Ljubljana, 12 December (STA) - Slovenia has earmarked EUR 3.01bn for the recapitalisation of NLB, NKBM and Abanka Vipa, the country's three largest banks, a figure that allows Slovenia to restructure its banking system without requiring international financial aid.
The capital injection at the three banks will be carried out after approval from the European Commission, which is expected in the coming days, Finance Minister Uroš Čufer told the press in Ljubljana on Thursday.
Banka Slovenije Governor Boštjan Jazbec said that after the recapitalisation the core Tier 1 capital of Slovenia's two biggest banks, NLB and NKBM, will stand at 15% and 16.8%, respectively, making them among the better capitalised banks in the eurozone.
NLB, NKBM and Abanka will be recapitalised with EUR 2.1bn in cash, mostly with the conversion of existing state deposits into equity, and EUR 905m stemming from recent bond issues.
Another EUR 441m will come from outstanding junior bonds, whose holders will lose their entire investments, according to Jazbec.
NLB accounts for half of the total recapitalisation costs, EUR 1.55bn, with EUR 870m allocated for NKBM and EUR 591m for Abanka.
After approval from the European Commission the three banks will transfer their non-performing loans with a transaction value of EUR 1.6bn to the Bank Assets Management Company (BAMC), the bad bank, which will give it EUR 4.5bn-worth of assets.

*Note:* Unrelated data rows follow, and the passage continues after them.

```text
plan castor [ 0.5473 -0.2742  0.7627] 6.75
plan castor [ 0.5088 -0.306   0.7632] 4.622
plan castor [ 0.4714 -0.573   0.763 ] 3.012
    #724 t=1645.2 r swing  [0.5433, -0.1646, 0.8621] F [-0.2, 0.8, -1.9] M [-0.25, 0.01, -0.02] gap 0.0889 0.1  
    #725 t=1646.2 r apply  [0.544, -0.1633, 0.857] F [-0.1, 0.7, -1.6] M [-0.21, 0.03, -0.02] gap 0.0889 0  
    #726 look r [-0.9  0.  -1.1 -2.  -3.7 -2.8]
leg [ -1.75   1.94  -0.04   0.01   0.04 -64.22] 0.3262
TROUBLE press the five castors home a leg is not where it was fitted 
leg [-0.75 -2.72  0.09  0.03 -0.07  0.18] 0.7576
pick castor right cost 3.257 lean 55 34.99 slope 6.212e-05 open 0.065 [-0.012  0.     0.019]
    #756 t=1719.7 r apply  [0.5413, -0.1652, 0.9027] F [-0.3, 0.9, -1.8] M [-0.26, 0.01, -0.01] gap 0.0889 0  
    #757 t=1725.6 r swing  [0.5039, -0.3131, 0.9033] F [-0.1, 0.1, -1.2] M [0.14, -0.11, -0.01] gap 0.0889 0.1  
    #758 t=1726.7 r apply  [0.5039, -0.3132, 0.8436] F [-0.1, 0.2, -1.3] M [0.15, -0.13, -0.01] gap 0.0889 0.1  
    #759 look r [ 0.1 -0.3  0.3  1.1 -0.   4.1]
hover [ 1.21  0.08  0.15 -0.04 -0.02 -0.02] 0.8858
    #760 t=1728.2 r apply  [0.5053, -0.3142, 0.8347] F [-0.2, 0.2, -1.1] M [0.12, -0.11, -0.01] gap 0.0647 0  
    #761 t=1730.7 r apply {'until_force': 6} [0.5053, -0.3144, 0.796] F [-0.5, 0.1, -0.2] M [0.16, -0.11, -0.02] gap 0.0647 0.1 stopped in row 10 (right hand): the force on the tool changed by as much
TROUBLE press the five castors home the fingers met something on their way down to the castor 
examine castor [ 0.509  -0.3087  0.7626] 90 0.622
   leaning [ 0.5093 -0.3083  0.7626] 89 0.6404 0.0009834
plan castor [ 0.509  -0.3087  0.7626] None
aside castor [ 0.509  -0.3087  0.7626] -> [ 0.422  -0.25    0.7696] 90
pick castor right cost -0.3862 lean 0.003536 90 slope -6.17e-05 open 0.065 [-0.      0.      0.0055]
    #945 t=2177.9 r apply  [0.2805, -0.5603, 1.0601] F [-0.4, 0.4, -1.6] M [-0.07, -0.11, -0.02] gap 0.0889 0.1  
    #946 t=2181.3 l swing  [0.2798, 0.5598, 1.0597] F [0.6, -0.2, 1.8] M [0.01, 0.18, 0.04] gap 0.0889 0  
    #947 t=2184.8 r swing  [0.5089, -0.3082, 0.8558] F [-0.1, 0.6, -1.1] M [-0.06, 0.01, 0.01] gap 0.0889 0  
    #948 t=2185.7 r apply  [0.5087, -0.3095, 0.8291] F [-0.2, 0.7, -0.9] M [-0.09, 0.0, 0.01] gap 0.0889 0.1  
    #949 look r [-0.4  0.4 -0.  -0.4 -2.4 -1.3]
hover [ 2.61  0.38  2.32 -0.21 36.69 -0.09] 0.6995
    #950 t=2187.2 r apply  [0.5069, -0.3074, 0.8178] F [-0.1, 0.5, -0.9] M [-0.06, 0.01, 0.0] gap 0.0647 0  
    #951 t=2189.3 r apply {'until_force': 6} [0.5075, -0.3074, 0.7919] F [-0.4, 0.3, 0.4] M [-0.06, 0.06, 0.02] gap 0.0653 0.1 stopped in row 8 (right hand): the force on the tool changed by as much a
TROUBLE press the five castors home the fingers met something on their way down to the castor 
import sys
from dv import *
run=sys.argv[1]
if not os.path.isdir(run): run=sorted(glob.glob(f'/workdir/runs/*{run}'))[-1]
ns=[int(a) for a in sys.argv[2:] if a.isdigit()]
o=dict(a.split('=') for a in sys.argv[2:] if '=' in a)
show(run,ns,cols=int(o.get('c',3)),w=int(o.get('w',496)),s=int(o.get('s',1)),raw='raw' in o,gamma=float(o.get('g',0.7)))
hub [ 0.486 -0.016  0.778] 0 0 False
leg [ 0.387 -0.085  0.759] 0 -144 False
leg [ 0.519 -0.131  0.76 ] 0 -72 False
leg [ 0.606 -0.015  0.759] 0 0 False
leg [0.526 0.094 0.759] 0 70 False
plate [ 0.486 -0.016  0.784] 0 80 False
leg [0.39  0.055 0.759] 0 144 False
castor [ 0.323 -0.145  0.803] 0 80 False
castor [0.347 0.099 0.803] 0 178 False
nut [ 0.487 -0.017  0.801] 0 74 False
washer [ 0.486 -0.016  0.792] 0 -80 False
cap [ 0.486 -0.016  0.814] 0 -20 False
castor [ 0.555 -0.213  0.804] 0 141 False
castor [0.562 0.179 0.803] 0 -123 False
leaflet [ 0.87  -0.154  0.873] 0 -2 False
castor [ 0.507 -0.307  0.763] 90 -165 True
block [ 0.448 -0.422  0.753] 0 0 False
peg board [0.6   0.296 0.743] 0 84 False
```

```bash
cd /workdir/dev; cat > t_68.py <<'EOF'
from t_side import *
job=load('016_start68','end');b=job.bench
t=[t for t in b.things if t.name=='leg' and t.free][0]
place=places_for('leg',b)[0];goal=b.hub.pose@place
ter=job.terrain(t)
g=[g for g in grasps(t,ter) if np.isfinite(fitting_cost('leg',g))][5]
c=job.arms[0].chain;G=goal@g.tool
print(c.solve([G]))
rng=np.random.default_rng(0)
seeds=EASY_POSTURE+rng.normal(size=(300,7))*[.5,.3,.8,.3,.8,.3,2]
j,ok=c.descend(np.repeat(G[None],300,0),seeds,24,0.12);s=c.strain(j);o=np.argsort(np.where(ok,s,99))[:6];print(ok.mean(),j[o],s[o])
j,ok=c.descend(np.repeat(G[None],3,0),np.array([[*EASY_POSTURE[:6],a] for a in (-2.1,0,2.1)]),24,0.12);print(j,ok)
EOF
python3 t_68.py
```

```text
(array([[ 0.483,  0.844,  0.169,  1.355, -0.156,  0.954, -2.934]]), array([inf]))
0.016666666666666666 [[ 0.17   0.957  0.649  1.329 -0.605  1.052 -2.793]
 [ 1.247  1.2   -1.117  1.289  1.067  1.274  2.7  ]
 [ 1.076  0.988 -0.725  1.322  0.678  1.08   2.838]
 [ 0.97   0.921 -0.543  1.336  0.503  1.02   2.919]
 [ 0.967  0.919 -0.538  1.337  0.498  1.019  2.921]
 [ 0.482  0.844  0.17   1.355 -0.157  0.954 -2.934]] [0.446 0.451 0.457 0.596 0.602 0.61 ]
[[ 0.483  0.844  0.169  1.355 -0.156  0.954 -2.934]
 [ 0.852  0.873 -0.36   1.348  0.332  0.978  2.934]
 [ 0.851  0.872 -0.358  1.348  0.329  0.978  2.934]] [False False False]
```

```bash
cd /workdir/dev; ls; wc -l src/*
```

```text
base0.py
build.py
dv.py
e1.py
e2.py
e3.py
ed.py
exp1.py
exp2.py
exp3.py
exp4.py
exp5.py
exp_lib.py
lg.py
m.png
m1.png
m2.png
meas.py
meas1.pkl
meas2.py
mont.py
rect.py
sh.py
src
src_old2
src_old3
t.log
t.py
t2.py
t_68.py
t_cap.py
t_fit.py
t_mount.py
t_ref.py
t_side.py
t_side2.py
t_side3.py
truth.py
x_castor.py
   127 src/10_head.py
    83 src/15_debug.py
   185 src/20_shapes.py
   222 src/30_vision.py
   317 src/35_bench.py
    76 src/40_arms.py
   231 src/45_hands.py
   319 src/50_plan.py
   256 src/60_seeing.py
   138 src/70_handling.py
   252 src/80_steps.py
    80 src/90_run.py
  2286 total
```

The BACM received a EUR 200m capital injection today to allow it so start functioning.
NLB and NKBM will start transferring their non-performing loans immediately, while Abanka needs to draw up a restructuring plan and submit it for approval to the European Commission, Jazbec explained.
The remaining five banks which have been subject to EU-mandated testing - two Slovenia and three foreign-owned - will be asked by the central bank to buttress their capital base within six months. They need just over EUR 1bn, according to the stress tests.
The total capital shortfall of the eight banks is estimated at just under EUR 4.8bn according to the worst-case scenario applied in the stress tests.
After the operation, Slovenia's gross public debt will rise to EUR 75.6% of GDP, whereby the government will still have available EUR 2.5bn in cash for further measures, Čufer explained.
The measures are designed to ensure bank capital adequacy through 2015 under the worst-case scenario, which factors in potential losses in the next two years, Jazbec said.
The bailout plan involves the commitment that NLB and NKBM are privatised, with NKBM to be completely sold off by 2016 and NLB privatised until 2017, whereby the state plans to retain 25% plus one share in the bank.